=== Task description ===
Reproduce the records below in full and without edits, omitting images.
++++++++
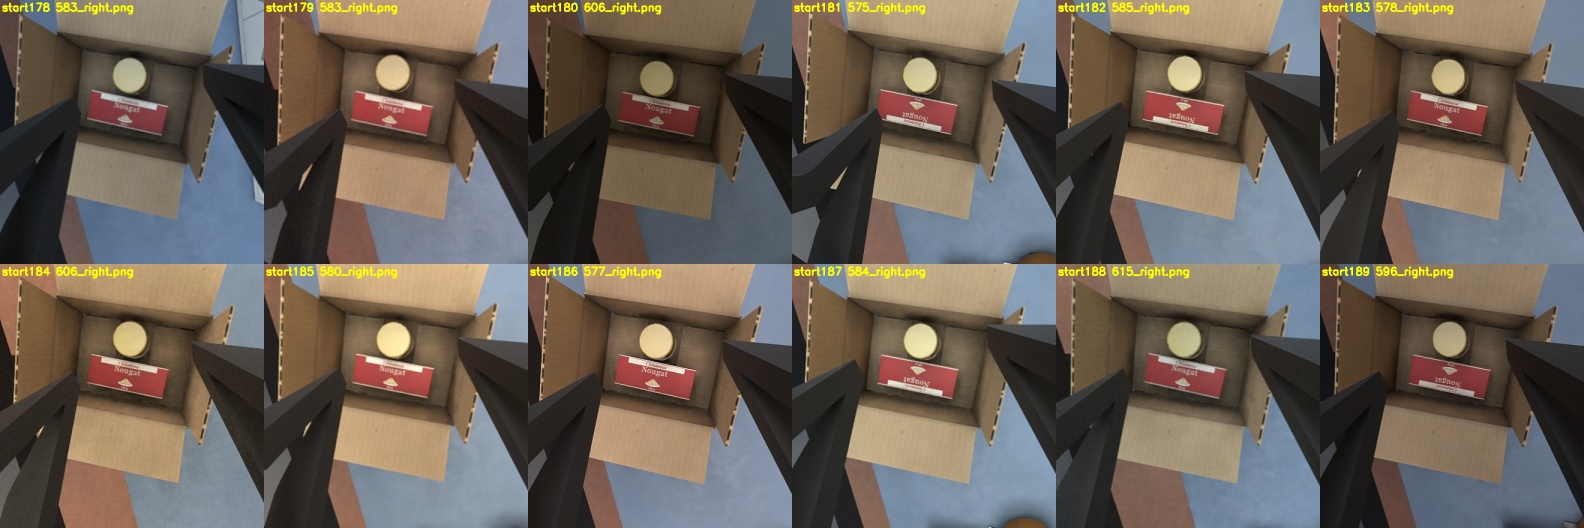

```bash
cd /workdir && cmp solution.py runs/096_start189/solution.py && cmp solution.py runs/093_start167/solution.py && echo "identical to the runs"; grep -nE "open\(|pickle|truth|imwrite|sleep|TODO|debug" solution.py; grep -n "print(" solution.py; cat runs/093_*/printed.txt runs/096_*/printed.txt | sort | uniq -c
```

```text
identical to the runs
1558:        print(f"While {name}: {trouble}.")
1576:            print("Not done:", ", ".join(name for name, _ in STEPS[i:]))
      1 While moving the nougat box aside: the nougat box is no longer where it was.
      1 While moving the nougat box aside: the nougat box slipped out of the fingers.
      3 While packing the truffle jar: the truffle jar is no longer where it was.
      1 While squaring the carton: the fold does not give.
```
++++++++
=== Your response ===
```bash
cd /workdir && cmp solution.py runs/096_start189/solution.py && cmp solution.py runs/093_start167/solution.py && echo "identical to the runs"; grep -nE "open\(|pickle|truth|imwrite|sleep|TODO|debug" solution.py; grep -n "print(" solution.py; cat runs/093_*/printed.txt runs/096_*/printed.txt | sort | uniq -c
```

```text
identical to the runs
1558:        print(f"While {name}: {trouble}.")
1576:            print("Not done:", ", ".join(name for name, _ in STEPS[i:]))
      1 While moving the nougat box aside: the nougat box is no longer where it was.
      1 While moving the nougat box aside: the nougat box slipped out of the fingers.
      3 While packing the truffle jar: the truffle jar is no longer where it was.
      1 While squaring the carton: the fold does not give.
```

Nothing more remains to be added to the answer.